5. Summary and Conclusions
This paper presented a novel infrastructure sustainability assessment model for the design and construction of remote communities. The model was developed in four main sections that included: (1) developing metrics to measure the environmental and economic performance of infrastructure alternatives; (2) formulating the model’s objective functions; (3) identifying the model’s required input data; and (4) testing the model’s performance via a case study. The case study modelled 864 portfolios of feasible infrastructure alternatives and 48 portfolios of procedural alternatives, highlighting that the model is capable of quantifying sustainability impacts for a wide range of decision-maker priorities and infrastructure alternatives. The results also display the model’s effectiveness at identifying the environmental and economic tradeoffs associated with more sustainable, yet more bulky and costly, alternatives. The model was able to generate optimal portfolio solutions according to the importance a planner assigns to the environmental impact and cost metrics. This model has the potential to assist planners by allowing them to identify optimal infrastructure alternatives according to the remote community’s mission, location, and personnel requirements.

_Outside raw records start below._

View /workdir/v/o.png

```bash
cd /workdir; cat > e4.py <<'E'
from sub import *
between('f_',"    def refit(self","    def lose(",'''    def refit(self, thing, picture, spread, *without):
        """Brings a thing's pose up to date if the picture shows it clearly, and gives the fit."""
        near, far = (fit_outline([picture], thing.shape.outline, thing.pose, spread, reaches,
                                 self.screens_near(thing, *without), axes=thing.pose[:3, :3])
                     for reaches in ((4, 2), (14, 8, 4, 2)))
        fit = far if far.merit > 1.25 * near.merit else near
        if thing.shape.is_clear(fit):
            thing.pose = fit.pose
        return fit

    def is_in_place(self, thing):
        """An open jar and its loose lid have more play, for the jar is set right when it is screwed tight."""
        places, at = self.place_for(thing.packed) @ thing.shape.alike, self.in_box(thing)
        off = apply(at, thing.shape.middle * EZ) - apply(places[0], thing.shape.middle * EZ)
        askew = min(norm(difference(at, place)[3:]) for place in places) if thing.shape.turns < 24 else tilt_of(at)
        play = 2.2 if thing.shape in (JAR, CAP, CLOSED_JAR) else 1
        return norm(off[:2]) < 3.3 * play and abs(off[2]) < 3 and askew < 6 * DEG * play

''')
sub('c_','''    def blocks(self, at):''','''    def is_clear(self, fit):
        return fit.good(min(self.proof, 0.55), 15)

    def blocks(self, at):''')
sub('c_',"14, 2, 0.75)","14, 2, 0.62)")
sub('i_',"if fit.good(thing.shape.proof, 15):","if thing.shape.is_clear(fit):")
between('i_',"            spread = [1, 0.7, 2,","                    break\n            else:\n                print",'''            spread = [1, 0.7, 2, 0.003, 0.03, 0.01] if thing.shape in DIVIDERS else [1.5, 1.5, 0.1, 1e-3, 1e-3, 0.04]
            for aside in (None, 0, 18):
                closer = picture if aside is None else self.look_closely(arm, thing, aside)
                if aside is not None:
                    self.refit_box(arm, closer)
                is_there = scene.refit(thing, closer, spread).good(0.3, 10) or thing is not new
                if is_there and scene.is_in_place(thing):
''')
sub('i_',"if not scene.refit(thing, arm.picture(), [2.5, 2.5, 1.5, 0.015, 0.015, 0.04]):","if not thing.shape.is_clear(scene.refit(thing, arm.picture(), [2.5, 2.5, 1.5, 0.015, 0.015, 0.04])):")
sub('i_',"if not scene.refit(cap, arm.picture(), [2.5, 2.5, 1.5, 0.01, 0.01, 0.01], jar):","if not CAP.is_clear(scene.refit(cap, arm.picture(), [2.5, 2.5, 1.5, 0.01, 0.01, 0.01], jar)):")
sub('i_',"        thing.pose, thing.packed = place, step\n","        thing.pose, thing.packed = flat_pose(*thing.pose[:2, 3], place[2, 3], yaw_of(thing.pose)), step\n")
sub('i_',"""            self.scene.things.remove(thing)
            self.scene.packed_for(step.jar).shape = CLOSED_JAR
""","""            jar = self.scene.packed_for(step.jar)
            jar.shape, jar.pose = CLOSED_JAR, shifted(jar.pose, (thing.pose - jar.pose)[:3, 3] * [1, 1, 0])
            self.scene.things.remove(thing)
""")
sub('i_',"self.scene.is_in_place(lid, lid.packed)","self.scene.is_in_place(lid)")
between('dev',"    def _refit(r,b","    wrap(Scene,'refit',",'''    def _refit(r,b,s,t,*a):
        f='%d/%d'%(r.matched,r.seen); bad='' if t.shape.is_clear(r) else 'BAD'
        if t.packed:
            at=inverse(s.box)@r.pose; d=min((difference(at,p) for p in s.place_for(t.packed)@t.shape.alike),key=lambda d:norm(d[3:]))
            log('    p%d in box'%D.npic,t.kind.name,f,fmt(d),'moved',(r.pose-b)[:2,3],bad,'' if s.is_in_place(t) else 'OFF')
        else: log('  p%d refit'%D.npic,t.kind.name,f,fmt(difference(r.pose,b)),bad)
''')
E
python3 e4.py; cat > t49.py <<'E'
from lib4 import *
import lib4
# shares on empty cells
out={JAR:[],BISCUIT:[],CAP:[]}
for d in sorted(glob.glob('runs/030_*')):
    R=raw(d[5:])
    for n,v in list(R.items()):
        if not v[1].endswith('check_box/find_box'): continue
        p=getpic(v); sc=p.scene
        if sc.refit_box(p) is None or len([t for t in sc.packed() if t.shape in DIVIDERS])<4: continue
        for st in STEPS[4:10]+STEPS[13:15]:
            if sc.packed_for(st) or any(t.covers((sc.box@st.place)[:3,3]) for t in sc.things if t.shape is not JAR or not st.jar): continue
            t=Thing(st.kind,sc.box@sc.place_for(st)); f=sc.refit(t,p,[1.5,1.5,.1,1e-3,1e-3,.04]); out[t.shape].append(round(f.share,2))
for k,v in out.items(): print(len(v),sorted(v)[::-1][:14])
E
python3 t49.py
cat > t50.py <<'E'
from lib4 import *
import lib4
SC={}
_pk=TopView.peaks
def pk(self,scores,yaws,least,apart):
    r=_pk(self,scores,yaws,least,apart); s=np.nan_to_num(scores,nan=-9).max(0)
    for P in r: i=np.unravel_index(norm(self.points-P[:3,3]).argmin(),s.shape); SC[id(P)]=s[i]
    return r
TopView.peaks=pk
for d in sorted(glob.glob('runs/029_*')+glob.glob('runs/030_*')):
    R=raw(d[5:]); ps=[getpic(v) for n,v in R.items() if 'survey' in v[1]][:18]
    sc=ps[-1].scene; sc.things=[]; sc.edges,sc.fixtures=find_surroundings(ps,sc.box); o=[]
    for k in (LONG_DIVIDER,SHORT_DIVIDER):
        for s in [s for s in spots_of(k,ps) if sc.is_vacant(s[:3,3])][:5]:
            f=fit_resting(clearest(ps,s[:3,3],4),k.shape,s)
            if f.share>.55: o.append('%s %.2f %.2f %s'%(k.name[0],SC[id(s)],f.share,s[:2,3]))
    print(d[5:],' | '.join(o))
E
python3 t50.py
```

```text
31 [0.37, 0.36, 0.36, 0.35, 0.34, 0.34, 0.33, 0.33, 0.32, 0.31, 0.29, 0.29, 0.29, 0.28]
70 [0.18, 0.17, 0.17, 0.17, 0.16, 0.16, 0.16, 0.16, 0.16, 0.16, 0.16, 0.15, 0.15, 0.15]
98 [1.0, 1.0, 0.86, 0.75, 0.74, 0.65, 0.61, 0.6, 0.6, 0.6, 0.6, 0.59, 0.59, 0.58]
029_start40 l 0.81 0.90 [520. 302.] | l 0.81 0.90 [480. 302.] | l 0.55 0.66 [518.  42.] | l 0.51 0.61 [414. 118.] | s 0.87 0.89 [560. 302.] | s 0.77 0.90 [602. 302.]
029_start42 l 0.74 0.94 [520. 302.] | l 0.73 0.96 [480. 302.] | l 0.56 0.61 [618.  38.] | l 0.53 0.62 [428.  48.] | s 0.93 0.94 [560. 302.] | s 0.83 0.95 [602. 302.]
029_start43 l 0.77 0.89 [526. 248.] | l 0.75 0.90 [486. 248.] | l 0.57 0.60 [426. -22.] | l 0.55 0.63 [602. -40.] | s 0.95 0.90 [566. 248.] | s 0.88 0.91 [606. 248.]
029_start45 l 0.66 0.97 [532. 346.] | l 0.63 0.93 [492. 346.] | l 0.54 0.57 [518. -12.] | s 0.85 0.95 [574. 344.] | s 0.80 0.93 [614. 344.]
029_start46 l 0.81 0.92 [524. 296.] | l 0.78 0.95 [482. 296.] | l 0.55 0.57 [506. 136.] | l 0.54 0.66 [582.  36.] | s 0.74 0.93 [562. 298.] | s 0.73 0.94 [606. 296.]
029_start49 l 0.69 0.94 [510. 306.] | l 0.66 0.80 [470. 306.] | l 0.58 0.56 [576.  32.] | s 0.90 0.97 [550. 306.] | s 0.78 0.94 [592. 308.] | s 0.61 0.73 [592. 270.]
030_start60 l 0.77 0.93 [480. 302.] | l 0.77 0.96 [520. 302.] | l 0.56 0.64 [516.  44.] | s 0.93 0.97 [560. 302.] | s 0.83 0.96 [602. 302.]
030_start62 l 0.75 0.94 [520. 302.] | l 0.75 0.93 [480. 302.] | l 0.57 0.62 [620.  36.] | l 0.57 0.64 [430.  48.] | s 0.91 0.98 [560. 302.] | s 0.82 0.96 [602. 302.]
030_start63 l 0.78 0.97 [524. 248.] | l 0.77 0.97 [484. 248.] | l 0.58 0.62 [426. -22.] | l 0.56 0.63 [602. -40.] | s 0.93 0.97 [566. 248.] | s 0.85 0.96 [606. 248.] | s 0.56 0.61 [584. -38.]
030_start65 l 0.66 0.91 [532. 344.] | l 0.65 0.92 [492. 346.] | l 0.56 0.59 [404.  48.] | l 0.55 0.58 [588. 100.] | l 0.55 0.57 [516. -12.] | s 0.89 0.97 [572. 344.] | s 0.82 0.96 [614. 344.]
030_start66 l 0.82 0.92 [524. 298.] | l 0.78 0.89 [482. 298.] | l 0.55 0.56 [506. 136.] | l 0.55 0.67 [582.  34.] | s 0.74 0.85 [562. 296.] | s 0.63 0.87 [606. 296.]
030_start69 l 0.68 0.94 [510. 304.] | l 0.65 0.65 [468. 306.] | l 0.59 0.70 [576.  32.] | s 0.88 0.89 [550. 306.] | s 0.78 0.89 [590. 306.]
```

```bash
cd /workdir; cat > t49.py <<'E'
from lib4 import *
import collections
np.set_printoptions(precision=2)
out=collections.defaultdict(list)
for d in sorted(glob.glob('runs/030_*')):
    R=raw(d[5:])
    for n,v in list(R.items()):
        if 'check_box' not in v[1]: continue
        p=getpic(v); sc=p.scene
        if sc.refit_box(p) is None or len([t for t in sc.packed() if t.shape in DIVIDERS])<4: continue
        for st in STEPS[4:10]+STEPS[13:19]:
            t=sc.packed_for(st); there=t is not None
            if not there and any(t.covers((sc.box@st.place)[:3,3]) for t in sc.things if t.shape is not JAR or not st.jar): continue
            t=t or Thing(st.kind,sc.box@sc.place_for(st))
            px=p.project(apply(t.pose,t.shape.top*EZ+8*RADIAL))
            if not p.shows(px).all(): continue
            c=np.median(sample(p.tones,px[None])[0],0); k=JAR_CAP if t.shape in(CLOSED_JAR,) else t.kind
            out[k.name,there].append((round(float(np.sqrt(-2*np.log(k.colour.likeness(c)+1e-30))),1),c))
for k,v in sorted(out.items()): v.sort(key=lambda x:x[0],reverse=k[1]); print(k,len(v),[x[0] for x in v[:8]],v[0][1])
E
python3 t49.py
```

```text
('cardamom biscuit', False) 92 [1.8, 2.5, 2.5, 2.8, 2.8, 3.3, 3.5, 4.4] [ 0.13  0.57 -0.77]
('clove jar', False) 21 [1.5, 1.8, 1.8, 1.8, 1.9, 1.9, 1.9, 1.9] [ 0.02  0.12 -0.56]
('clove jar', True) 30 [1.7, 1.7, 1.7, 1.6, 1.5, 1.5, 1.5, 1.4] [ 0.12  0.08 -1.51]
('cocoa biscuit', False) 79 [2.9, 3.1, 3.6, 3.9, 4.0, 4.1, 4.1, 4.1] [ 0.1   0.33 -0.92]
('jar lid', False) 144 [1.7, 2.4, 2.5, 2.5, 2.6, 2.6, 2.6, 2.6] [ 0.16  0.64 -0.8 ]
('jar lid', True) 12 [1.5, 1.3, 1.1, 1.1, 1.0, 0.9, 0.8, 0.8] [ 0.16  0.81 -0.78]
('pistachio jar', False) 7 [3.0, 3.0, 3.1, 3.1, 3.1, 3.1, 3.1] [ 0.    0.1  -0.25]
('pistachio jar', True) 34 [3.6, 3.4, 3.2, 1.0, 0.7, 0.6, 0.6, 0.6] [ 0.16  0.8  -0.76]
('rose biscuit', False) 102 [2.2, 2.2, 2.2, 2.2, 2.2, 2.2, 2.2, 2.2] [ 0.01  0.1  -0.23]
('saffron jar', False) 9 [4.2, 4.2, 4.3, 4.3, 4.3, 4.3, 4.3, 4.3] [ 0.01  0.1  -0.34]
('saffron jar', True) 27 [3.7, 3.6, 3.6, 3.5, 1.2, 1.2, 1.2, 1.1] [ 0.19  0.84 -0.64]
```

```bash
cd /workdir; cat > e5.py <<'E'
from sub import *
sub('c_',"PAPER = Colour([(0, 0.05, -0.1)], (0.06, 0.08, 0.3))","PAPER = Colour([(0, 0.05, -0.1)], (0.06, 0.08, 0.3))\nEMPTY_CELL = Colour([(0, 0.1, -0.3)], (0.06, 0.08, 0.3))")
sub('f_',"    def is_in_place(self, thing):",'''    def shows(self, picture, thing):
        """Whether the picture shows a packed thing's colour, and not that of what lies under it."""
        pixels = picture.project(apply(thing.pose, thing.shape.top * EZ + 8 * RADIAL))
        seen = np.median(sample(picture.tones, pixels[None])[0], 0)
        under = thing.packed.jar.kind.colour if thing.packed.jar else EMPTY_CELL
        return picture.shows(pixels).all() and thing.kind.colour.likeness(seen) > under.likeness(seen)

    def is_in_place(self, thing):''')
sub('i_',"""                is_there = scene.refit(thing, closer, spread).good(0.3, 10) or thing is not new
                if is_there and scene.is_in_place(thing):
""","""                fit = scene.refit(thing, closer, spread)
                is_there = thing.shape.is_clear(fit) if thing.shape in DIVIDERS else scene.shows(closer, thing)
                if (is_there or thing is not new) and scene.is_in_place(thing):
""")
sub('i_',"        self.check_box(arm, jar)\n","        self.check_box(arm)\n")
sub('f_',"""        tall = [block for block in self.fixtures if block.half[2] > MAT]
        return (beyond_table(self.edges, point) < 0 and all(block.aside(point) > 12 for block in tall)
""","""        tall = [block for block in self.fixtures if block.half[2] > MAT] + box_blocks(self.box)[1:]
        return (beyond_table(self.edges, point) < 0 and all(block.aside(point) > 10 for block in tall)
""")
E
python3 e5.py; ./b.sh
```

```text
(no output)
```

This paper presents a model that may be utilized as a framework into which additional sustainability objectives can be incorporated. In this work, the objectives of environmental impact and cost assess the sustainability of infrastructure portfolio decisions, investigating impacts on resource consumption and transportation requirements. While the framework does provide a conduit through which the sustainability of infrastructure systems can be optimized for remote communities, the model presented here is not exhaustive, and future research is necessary. Areas of future research include the optimization of geographical citing according to resource locations, the ability to select multiple alternatives within each category in order to realize synergistic benefits, and the incorporation of additional sustainability objectives such as quality of life, social impact, and human health. Additionally, the present model assumed constant daily resource requirements and emissions factors. Further research should consider a more robust analysis of emissions and operating costs to account for equipment deterioration and irregular maintenance requirements. Additionally, while the presented objective function accounted for the environmental impact and cost from an infrastructure alternative’s purchase through operation, it disregarded production and demolition. Here, it was assumed that all infrastructure alternatives were previously manufactured, which classified their economic impacts as sunk costs. As the remote community’s duration was flexible, the impacts due to demolition or reconstitution were considered negligible. The present model may be adapted to account for these factors.